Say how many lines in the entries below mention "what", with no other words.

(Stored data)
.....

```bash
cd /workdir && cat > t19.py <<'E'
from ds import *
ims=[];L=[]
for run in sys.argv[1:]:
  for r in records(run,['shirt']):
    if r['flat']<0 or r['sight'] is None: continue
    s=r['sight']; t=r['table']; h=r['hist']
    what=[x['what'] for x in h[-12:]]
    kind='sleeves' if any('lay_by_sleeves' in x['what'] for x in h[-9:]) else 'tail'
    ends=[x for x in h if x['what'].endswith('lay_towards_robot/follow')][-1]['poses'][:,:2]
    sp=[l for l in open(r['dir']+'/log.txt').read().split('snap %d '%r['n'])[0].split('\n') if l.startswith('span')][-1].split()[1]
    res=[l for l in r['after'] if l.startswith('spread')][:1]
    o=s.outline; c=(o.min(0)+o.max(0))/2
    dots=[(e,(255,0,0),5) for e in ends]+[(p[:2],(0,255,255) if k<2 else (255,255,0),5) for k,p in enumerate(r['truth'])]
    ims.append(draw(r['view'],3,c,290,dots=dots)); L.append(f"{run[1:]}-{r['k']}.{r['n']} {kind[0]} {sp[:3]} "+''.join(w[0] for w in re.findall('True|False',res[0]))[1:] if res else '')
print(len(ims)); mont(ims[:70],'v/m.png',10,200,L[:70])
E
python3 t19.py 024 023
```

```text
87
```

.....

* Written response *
3